Одетта передернула плечами и покрутила у виска пальцем. У нее было слишком много трудностей и настоящих забот, чтобы обижаться.
— Мы уезжаем, — объявила она однажды утром Дутру, который брился, сидя на ступеньках фургона и не отрывая глаз от фургона Греты.
— Куда? — рассеянно спросил он.
— В Тулон. Я получила ангажемент для тебя и для…
Она подбородком указала на фургон.
— Будете выступать в кинотеатре «Варьете» перед сеансом.
— Что? В кино? — недовольно протянул Дутр. — Но мы все-таки…
— Хотела бы я знать, на каком ты живешь свете, — оборвала его Одетта.
Дутр вошел в фургон с намыленной щекой и открытой бритвой в руке — обнаженный до пояса, тонкий, мускулистый, с атласной, лоснисто поблескивающей кожей. Увидев его, Одетта крепко стиснула руки. От него веяло юностью и солнечным светом. Одетта больше не сердилась.
— Вот он, контракт, — сказала она, — посмотри и подпиши его… Теперь ты подписываешь контракты.

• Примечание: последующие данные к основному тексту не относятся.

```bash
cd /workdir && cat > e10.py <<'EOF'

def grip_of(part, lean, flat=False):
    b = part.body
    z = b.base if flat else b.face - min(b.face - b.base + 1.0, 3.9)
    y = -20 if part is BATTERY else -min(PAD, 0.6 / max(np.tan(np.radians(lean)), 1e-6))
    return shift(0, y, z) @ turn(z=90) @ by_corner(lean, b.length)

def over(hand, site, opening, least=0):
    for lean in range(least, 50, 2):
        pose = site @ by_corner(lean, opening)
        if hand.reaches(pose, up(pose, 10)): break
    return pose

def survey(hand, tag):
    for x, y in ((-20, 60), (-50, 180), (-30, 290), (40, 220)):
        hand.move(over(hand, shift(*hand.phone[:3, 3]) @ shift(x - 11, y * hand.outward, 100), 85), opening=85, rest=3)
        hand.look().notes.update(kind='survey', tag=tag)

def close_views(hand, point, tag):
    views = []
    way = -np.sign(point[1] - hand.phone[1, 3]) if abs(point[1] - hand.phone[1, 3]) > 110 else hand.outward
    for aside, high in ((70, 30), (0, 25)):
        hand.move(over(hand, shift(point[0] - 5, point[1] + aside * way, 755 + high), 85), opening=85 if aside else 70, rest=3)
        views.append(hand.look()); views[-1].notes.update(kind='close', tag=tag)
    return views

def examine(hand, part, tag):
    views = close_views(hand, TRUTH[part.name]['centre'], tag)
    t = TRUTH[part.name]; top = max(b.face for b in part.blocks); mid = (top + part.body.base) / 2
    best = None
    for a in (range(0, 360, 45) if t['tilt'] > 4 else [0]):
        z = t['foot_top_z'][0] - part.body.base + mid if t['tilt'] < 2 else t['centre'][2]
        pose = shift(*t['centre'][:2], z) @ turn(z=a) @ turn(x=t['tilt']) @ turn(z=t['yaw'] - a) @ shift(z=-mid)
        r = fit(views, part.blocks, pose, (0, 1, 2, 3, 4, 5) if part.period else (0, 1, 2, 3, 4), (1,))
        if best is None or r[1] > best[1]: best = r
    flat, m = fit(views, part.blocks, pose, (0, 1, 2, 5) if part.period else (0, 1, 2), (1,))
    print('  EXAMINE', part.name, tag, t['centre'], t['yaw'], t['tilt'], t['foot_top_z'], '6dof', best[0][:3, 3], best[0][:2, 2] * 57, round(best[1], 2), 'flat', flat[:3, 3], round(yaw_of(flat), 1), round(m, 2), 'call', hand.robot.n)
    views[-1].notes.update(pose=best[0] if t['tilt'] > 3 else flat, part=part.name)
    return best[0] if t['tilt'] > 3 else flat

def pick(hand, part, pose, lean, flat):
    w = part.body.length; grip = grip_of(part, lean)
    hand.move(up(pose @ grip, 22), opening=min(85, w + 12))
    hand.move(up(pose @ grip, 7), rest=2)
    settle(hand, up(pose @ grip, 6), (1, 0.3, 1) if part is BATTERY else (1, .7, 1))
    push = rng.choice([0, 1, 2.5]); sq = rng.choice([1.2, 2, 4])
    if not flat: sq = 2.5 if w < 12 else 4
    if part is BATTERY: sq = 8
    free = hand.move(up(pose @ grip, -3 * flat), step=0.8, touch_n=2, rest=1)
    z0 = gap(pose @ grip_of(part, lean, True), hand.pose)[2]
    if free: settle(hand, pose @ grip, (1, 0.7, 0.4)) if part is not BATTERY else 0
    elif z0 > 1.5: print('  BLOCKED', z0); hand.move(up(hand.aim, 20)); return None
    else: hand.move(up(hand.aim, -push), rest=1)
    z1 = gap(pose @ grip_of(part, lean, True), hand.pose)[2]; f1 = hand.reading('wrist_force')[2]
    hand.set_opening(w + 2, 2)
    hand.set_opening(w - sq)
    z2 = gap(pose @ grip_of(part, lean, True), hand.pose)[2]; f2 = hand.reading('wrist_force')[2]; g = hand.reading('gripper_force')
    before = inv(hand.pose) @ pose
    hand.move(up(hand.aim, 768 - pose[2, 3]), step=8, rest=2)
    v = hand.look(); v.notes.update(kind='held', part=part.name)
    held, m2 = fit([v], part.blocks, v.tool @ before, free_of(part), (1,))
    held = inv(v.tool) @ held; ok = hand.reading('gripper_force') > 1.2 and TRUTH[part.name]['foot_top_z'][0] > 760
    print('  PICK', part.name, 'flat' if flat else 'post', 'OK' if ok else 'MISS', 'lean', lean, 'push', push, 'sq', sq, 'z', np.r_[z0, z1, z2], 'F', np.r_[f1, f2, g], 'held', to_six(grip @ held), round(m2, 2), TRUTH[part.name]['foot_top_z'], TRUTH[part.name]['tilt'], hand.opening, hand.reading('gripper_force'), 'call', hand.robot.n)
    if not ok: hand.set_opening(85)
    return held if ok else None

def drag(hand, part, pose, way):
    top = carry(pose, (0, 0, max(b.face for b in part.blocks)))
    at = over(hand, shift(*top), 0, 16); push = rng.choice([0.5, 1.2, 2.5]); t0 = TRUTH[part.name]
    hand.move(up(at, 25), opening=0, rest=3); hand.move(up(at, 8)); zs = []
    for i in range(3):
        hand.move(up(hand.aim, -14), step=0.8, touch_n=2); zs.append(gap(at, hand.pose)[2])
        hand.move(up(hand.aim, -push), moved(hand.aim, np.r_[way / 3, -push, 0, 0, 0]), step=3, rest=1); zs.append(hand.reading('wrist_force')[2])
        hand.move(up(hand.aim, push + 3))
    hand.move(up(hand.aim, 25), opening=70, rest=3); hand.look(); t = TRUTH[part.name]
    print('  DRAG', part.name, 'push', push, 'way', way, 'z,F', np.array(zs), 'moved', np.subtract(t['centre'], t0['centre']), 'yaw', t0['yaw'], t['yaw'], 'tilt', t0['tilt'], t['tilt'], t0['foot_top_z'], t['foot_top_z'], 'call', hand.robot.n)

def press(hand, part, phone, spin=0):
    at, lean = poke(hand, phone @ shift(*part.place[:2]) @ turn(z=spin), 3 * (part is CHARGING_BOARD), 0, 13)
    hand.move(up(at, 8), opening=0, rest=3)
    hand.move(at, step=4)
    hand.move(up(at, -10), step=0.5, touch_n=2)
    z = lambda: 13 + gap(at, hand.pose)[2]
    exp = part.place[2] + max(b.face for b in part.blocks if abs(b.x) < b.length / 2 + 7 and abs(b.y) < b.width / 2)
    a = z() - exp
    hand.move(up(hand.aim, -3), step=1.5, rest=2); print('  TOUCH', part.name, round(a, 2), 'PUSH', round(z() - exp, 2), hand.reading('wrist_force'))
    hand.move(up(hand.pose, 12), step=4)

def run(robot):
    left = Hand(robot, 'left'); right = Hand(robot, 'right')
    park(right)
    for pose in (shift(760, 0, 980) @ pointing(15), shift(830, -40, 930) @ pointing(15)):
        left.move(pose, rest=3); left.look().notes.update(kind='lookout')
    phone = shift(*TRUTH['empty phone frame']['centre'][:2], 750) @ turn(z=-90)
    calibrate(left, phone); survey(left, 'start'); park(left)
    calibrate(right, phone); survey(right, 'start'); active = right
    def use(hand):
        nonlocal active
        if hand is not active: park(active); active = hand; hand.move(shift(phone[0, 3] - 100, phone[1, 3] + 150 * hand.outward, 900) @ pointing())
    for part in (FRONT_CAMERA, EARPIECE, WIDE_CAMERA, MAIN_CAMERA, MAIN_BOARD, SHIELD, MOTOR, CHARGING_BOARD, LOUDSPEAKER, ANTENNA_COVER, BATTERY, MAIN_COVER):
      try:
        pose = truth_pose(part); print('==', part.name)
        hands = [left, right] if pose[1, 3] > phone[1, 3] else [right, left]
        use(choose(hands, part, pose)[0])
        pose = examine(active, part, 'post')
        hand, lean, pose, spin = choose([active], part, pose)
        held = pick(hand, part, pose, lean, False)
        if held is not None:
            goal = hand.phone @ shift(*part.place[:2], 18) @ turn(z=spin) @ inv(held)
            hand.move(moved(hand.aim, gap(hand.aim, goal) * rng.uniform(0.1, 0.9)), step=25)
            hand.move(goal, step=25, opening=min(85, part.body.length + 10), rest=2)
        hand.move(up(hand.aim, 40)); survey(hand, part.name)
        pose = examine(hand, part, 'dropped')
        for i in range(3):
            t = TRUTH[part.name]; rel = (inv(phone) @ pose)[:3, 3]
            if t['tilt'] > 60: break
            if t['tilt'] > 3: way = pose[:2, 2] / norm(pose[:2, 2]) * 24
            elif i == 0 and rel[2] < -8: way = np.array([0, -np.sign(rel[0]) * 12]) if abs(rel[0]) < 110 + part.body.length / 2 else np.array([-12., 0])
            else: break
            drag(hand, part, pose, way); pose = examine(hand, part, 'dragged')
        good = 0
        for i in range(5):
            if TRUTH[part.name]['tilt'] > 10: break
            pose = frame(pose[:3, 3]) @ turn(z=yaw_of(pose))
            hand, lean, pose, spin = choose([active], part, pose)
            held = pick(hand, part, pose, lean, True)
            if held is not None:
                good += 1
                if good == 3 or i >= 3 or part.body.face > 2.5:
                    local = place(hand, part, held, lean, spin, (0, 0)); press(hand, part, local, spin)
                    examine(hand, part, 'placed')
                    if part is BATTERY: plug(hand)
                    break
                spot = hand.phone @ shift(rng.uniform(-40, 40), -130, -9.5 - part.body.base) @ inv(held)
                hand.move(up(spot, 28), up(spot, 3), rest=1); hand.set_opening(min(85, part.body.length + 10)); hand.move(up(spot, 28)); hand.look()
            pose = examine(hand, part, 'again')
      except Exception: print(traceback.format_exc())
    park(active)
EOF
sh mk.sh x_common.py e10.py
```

Дутр подхватил стул, оседлал его с рискованным изяществом и быстро пробежал глазами бумагу.
— Пять тысяч за выступление?
— На такое мы и рассчитывать не могли.
— Но… Неужели ты всерьез? Мы ведь получали…
— А несчастный случай?.. Ты забыл?
Сидя почти что рядом, они посмотрели друг другу в глаза. Дутр закрыл бритву и бросил на стол к машинописным листам контракта.
— Да, несчастный случай, — повторил он.
Оба молчали: он — сложив на груди руки, она — приводя в порядок бумаги в папке.
— Что было, то было, — сказала она наконец. — Так подпишешь?
Она подтолкнула к нему ручку. Он не шелохнулся.